なお、この物語はA. Rappoprt Fights, Games and Debates (1974) のなかでも触れられているようだ。Google Books によると、“Some years ago weird story appeared in the New Yorker, in which the “law of averages” failed. Civilization was brought to an inglorious chaos, because the streets were empty of traffic at 5 P.M.. and jammed at 3 A.M. The story conveys the same jittery feeling as if it described the sudden failure of any of the natural laws that we take for granted.”(p.90)
Garfinkel, Harold (1963a) A Conception of, and Experiments with, "Trust"as a Condition of Stable Concerted Actions. In O.J.Harvey, ed., Motivation and Social Interaction.

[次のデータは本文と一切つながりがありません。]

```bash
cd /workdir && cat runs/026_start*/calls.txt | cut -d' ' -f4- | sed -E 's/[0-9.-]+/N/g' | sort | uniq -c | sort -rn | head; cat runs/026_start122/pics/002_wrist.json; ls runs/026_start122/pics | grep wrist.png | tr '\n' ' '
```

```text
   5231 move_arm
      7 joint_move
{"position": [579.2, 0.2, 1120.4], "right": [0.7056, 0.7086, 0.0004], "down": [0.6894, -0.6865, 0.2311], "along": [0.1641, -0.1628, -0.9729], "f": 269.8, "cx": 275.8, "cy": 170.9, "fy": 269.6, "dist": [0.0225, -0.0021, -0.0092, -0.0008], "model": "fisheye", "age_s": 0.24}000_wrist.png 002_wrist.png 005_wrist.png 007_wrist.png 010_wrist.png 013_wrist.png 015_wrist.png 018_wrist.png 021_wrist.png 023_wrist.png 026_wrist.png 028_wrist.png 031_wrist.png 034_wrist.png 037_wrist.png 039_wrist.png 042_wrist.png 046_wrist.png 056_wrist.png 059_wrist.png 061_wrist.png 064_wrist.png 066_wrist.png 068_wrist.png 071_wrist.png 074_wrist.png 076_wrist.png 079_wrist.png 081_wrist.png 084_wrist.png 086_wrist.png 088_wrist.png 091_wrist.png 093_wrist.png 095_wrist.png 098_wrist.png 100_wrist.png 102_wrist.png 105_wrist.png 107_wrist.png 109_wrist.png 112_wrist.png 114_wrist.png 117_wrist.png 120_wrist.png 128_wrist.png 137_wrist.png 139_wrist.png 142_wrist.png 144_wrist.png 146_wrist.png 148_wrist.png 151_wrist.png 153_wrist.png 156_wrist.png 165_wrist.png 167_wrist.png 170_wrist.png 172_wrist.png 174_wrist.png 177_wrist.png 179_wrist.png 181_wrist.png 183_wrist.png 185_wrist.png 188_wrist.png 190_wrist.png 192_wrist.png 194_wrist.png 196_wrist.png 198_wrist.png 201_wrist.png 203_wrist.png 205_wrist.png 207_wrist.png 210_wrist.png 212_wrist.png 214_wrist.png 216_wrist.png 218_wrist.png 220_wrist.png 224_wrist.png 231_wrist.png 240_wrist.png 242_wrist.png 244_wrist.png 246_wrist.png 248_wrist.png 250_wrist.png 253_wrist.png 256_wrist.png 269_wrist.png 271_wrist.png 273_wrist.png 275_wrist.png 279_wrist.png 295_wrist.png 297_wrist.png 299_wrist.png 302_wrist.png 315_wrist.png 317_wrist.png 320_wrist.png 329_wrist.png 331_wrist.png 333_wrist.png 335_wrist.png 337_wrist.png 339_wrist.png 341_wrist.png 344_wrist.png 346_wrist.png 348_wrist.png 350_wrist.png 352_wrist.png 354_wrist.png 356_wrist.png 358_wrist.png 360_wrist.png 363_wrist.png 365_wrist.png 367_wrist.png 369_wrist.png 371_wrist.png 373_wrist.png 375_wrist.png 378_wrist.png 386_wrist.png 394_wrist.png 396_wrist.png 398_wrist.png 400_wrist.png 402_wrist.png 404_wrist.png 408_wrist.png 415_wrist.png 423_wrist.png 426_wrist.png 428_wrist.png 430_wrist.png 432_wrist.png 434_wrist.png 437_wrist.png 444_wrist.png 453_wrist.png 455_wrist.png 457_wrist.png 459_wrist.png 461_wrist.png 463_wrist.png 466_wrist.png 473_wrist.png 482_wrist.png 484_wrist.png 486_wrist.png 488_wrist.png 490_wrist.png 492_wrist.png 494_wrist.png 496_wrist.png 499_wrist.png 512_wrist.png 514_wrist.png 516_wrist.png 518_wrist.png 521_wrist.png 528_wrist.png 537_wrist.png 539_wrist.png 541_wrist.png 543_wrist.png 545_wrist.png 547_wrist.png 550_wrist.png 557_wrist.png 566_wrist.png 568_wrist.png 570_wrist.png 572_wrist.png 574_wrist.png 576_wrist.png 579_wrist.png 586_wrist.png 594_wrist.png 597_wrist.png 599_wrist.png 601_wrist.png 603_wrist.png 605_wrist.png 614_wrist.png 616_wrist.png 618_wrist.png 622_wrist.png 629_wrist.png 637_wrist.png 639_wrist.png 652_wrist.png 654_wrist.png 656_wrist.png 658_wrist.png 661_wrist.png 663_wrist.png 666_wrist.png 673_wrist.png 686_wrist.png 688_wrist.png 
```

----- (1963b) Mocking Up the Rules of Everyday Activities.
----- (1967) Studies in Ethnomethodology.
----- (2002) Ethnomethodology's Program: Working Out Durkheim's Aphorism.